ECE2014 Poster Presentations Adrenal cortex (56 abstracts)
William Harvey Research Institute, Center for Endocrinology, QMUL, London, UK.
Familial glucocorticoid deficiency (FGD) results from the inability of the adrenal cortex to produce cortisol in response to ACTH stimulation and can be fatal if unrecognised. The disease manifests clinically with increased ACTH and reduced cortisol levels. Our group has recently demonstrated that oxidative stress is implicated in the pathogenesis of this disorder.

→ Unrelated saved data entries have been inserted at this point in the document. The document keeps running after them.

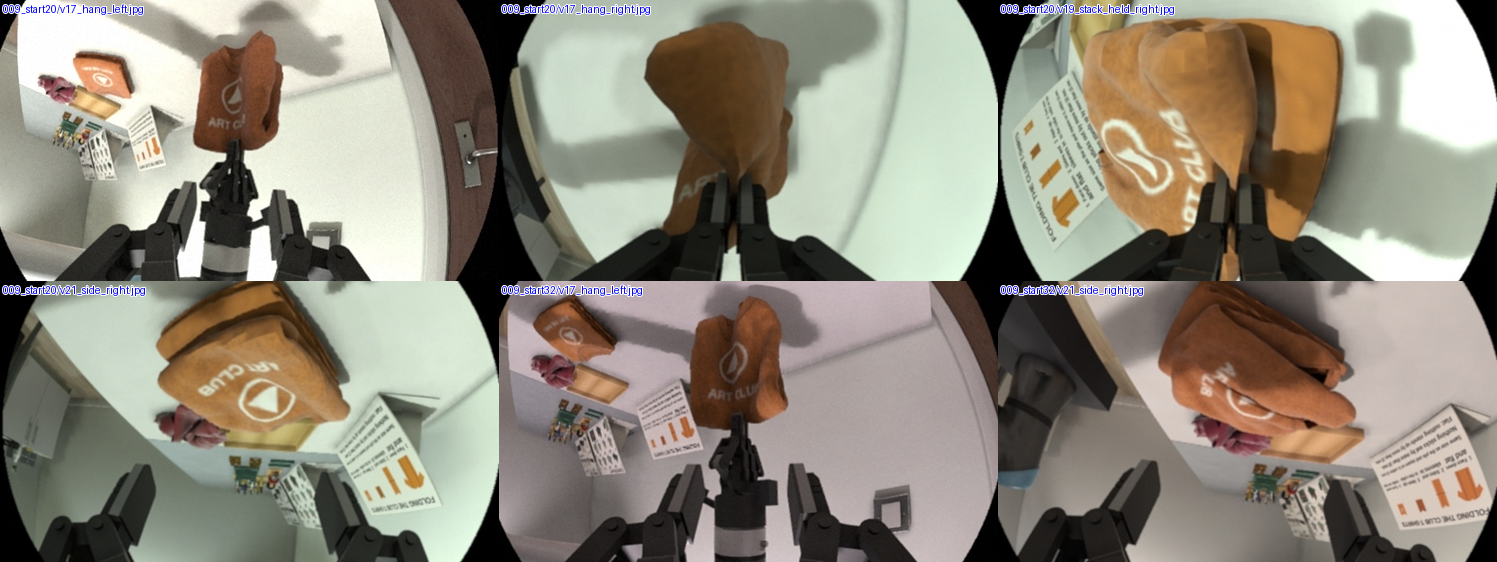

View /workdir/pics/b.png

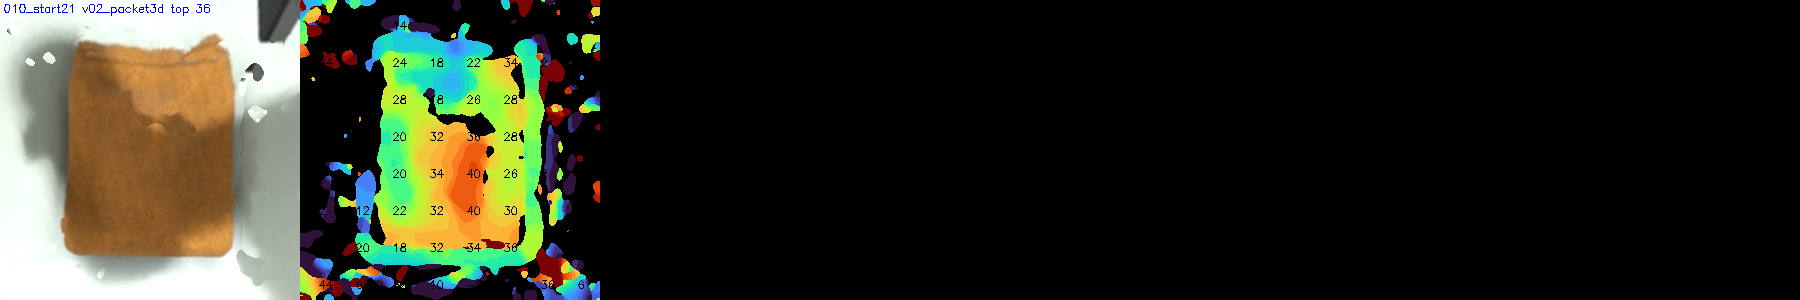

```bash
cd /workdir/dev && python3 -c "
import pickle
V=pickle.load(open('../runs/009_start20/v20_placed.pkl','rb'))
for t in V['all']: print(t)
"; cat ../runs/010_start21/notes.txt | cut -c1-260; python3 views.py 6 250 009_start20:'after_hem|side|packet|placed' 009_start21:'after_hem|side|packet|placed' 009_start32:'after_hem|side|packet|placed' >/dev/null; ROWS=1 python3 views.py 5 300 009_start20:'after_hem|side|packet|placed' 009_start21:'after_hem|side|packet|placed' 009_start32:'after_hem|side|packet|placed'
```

We previously identified mutations in nicotinamide nucleotide transhydrogenase (NNT) in patients with FGD by targeted exome sequencing. NNT supplies the high concentrations of NADPH needed for the glutathione and thioredoxin pathways to detoxify mitochondrial H2O2. Recently whole exome sequencing of FGD patients with unknown aetiology identified a novel homozygous mutation in the mitochondrial selenoprotein, thioredoxin reductase 2 (TXNRD2) in a large consanguineous kindred, and two further homozygous mutations in glutathione peroxidase 1 (GPX) and peroxiredoxin 3 (PRDX3) in one individual that may act synergistically to induce oxidative damage. RT-PCR revealed that NNT, GPX1, PRDX3 and TXNRD2 are highly expressed in human adrenals and knockdown of these genes in adrenocortical cell lines causes perturbation of redox homeostasis.
Oxidative stress impedes steroidogenesis but paradoxically steroidogenesis itself induces oxidative stress as a result of electron leak throughout the steroidogenic pathway. In fact the final step of cortisol production, catalysed by CYP11B1 within the mitochondria, accounts for ~40% of the total electron flow from NAPDH directed at ROS production during cortisol synthesis. An efficient ROS removal network is therefore of particular importance for the adrenal cortex and may explain why FGD patients with TXNRD2, NNT, GPX1 and PRDX3 mutations present with adrenal insufficiency. Our results suggest that both glutathione and thioredoxin antioxidant systems are critical for ROS detoxification in adrenocortical cells, with their loss leading to defective oxidative stress responses, an impairment of steroidogenesis and hence adrenal insensitivity to ACTH.